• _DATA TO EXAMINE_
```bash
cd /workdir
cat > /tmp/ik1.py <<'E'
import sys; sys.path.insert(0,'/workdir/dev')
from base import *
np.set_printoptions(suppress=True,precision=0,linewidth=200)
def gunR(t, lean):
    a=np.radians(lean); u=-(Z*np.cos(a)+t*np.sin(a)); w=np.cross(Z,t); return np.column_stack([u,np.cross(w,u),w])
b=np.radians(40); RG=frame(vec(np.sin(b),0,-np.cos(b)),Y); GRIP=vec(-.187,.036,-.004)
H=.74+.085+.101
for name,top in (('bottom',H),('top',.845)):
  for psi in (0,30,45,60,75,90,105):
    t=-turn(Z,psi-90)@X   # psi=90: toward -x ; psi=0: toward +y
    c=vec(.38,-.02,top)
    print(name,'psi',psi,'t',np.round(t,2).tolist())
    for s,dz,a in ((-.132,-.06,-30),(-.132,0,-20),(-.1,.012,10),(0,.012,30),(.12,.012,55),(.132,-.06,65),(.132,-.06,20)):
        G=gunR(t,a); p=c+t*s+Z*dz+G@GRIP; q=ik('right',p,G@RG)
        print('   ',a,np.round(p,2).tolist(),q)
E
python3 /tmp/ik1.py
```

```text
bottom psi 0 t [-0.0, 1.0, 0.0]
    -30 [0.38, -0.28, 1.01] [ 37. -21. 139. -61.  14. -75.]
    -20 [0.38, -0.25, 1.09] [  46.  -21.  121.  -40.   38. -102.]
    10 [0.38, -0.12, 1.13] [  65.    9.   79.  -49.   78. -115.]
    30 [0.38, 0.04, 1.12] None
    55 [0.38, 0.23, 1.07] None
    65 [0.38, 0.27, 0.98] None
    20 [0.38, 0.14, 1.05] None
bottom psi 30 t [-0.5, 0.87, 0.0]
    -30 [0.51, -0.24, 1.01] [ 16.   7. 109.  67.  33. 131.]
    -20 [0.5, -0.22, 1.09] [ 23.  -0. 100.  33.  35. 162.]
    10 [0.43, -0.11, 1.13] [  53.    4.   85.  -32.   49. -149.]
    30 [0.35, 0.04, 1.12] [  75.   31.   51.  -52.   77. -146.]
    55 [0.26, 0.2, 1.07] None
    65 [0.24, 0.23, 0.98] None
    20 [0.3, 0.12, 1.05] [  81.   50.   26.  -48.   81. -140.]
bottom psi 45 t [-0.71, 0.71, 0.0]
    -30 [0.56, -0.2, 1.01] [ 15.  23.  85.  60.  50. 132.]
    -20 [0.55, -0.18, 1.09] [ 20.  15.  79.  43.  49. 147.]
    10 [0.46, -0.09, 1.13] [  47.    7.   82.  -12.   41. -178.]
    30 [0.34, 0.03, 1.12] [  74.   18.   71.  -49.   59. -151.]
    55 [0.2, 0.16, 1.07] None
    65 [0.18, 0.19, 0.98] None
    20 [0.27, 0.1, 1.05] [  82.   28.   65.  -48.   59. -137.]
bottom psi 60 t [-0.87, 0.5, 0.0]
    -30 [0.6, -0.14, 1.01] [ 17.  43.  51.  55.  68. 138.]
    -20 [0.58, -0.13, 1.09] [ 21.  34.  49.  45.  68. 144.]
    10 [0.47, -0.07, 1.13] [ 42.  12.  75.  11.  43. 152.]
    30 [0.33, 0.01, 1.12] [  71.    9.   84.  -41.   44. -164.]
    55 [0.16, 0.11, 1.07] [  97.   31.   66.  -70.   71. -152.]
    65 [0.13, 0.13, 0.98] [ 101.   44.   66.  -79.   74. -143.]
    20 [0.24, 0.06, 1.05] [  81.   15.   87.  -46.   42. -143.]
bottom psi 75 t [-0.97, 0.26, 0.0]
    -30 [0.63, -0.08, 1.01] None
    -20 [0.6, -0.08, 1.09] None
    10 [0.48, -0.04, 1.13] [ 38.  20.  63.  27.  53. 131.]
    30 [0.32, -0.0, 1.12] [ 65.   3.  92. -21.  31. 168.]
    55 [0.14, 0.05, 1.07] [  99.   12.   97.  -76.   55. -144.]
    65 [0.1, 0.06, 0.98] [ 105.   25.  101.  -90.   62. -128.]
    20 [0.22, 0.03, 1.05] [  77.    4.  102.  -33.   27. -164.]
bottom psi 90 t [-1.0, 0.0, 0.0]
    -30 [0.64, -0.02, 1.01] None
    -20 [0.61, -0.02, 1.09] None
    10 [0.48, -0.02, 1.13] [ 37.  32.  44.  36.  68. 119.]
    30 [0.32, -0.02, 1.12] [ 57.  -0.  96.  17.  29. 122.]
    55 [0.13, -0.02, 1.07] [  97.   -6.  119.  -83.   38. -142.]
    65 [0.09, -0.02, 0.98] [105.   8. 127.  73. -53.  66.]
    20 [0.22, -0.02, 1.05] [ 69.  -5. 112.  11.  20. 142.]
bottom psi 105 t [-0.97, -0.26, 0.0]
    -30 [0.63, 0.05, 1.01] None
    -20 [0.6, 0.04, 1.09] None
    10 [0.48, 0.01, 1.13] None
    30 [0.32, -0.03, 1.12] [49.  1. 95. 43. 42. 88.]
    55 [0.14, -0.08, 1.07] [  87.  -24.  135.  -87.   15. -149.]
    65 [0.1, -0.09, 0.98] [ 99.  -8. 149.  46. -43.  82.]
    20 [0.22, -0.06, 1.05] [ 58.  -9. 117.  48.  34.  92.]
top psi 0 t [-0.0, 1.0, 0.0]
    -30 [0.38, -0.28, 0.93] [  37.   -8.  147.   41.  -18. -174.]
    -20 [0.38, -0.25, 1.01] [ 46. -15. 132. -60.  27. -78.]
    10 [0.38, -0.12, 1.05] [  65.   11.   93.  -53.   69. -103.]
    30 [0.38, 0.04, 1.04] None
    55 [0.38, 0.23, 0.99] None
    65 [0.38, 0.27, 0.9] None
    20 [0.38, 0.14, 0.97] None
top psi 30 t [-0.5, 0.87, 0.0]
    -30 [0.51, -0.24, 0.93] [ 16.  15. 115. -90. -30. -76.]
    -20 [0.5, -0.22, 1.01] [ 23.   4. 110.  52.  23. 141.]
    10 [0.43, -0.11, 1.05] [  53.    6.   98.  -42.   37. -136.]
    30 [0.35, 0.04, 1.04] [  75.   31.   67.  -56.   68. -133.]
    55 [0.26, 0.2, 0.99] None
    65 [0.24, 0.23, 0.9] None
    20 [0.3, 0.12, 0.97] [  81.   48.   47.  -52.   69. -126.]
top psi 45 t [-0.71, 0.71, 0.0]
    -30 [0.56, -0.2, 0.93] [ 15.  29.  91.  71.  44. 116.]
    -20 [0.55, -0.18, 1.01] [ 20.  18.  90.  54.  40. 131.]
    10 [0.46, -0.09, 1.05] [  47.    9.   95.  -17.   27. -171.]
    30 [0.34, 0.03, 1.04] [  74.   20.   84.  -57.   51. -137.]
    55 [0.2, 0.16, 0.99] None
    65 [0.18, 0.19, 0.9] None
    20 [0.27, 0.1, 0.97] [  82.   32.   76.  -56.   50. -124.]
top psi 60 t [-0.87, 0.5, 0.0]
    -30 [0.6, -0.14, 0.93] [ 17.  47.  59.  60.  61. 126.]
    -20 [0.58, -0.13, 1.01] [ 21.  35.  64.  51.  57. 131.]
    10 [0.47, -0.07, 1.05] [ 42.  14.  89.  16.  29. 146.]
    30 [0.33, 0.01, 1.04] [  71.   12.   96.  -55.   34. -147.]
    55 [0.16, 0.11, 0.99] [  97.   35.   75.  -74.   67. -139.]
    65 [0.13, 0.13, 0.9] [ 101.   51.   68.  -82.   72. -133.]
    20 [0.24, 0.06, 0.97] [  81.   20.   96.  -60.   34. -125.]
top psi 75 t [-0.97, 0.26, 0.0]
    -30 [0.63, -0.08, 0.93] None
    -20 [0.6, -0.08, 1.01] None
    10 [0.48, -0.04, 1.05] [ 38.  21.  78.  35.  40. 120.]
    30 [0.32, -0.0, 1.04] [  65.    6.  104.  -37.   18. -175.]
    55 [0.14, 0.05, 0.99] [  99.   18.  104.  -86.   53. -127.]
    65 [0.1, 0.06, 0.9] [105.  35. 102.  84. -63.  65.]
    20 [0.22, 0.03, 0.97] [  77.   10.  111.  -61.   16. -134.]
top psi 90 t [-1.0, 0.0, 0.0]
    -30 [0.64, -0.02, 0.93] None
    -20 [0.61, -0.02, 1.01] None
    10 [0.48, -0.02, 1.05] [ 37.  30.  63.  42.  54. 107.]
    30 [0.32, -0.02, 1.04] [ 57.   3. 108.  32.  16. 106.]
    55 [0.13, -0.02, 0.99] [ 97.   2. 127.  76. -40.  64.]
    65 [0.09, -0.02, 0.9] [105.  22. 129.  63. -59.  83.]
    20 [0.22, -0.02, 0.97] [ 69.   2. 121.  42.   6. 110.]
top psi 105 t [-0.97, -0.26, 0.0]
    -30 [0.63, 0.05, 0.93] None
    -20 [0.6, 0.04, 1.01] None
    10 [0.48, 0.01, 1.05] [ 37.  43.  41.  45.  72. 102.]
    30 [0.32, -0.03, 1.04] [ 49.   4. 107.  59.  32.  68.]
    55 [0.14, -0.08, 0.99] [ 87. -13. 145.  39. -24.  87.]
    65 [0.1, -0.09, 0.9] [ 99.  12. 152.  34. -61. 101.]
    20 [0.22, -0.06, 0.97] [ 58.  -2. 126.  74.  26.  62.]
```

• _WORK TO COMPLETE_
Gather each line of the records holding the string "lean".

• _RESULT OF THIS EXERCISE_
def gunR(t, lean):
    a=np.radians(lean); u=-(Z*np.cos(a)+t*np.sin(a)); w=np.cross(Z,t); return np.column_stack([u,np.cross(w,u),w])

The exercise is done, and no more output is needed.